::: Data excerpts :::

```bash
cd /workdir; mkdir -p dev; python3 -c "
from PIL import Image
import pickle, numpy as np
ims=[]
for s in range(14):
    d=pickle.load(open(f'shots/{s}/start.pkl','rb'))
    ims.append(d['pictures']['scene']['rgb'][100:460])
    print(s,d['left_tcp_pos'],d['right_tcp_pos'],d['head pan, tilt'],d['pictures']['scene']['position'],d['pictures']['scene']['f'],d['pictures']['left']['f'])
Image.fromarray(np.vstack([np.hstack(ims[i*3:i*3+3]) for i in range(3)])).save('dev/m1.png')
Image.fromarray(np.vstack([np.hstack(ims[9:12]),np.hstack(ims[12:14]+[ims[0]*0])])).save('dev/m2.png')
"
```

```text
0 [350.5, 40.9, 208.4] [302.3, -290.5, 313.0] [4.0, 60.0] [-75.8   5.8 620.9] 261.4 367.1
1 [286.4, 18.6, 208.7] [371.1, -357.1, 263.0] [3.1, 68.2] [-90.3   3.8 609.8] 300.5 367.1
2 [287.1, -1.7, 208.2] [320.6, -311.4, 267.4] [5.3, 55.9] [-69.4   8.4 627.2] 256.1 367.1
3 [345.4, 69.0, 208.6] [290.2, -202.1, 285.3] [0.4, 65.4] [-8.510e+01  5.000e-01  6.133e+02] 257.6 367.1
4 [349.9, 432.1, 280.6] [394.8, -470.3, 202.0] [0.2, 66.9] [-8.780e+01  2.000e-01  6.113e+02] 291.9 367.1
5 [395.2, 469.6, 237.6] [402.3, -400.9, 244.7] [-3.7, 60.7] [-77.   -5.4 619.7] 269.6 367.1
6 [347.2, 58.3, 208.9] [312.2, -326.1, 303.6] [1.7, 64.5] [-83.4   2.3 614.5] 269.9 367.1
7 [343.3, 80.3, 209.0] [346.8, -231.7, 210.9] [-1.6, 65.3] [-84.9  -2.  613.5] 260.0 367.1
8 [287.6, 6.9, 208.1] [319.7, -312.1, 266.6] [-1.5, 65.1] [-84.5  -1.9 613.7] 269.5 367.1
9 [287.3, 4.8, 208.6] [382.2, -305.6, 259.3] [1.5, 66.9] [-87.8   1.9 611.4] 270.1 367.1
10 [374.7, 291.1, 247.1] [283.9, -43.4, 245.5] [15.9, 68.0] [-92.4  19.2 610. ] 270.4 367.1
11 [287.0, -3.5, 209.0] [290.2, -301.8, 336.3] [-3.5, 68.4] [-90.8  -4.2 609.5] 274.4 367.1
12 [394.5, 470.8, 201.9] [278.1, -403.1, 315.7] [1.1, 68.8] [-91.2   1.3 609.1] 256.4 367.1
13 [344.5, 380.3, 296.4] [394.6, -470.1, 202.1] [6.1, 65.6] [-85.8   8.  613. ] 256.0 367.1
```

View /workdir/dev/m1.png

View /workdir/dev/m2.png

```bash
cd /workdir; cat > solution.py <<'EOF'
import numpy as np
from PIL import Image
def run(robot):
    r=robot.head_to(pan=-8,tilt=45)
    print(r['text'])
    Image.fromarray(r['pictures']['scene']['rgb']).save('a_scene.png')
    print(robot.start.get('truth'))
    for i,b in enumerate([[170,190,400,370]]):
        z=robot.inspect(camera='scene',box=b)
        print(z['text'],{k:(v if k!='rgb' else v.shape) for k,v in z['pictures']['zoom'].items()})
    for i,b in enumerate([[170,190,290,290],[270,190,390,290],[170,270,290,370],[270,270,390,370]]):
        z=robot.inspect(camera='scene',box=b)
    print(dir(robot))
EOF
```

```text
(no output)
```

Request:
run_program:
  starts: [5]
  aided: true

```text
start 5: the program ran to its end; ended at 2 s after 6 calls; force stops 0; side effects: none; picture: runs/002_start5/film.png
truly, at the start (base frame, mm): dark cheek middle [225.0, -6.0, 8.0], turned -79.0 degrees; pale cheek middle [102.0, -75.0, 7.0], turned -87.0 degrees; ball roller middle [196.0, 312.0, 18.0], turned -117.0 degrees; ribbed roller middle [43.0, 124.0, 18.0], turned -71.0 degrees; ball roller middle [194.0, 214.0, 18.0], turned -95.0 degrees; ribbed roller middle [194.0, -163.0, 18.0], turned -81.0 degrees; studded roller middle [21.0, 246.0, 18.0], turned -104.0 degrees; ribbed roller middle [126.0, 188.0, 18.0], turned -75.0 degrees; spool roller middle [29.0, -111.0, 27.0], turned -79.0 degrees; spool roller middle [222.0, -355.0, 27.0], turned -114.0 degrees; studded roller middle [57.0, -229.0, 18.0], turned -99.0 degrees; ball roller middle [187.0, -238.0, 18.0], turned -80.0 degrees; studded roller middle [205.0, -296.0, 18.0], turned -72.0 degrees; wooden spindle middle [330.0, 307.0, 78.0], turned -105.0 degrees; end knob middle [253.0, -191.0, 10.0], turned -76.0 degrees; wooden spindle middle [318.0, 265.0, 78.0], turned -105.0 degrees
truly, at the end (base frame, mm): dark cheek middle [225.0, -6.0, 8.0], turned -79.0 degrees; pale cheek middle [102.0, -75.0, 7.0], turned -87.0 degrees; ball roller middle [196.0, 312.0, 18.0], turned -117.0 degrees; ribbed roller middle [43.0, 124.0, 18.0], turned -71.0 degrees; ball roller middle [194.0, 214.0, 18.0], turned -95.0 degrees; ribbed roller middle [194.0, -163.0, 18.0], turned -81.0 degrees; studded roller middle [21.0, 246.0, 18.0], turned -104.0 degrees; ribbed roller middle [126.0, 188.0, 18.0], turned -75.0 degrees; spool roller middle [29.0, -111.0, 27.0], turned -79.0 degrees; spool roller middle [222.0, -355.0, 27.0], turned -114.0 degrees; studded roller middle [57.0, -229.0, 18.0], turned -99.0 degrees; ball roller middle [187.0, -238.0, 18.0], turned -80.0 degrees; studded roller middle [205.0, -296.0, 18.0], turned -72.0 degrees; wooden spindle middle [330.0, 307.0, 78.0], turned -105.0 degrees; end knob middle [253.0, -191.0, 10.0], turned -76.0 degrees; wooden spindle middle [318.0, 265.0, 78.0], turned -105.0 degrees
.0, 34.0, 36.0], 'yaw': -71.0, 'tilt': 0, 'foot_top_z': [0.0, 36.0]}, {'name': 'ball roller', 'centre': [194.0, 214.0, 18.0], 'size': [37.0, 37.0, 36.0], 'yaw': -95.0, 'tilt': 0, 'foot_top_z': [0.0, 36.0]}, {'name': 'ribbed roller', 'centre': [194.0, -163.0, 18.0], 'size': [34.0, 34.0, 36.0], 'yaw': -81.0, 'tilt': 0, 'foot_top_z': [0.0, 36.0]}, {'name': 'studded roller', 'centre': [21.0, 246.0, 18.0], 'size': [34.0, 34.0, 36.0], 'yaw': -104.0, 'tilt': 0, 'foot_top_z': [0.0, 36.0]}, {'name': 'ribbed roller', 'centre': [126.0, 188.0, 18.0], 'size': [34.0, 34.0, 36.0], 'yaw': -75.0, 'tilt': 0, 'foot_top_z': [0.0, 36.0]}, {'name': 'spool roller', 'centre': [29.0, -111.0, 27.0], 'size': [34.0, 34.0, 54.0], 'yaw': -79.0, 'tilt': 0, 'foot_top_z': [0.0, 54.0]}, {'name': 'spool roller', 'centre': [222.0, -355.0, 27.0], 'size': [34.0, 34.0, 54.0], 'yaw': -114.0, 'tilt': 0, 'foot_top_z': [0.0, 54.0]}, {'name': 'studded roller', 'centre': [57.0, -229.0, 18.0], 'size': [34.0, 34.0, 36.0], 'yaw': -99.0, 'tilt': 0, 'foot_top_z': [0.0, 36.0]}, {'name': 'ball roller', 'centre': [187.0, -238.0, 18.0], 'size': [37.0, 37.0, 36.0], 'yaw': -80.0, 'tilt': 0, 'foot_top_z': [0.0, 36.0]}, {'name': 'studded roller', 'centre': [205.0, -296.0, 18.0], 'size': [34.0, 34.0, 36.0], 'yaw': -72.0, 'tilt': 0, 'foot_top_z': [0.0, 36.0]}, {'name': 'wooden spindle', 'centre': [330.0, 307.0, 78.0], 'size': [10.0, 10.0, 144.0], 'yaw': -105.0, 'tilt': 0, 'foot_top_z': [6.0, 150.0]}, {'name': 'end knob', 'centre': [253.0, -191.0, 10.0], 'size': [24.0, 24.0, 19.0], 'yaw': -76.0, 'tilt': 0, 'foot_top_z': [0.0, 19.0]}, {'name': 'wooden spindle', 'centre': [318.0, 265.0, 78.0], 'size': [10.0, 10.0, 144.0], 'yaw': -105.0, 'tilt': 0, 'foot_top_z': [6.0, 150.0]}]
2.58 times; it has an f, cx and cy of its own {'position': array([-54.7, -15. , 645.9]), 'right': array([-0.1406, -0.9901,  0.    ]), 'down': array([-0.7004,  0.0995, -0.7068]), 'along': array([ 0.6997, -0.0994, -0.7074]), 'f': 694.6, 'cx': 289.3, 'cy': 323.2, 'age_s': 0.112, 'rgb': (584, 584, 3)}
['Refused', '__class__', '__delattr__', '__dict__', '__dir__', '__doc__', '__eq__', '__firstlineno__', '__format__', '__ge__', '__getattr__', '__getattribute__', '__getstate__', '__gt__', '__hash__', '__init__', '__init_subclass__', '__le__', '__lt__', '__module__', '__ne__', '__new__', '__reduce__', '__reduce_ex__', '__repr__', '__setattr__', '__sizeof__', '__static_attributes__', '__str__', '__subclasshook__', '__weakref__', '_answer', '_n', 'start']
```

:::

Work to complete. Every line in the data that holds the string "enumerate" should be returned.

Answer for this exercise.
    for i,b in enumerate([[170,190,400,370]]):
    for i,b in enumerate([[170,190,290,290],[270,190,390,290],[170,270,290,370],[270,270,390,370]]):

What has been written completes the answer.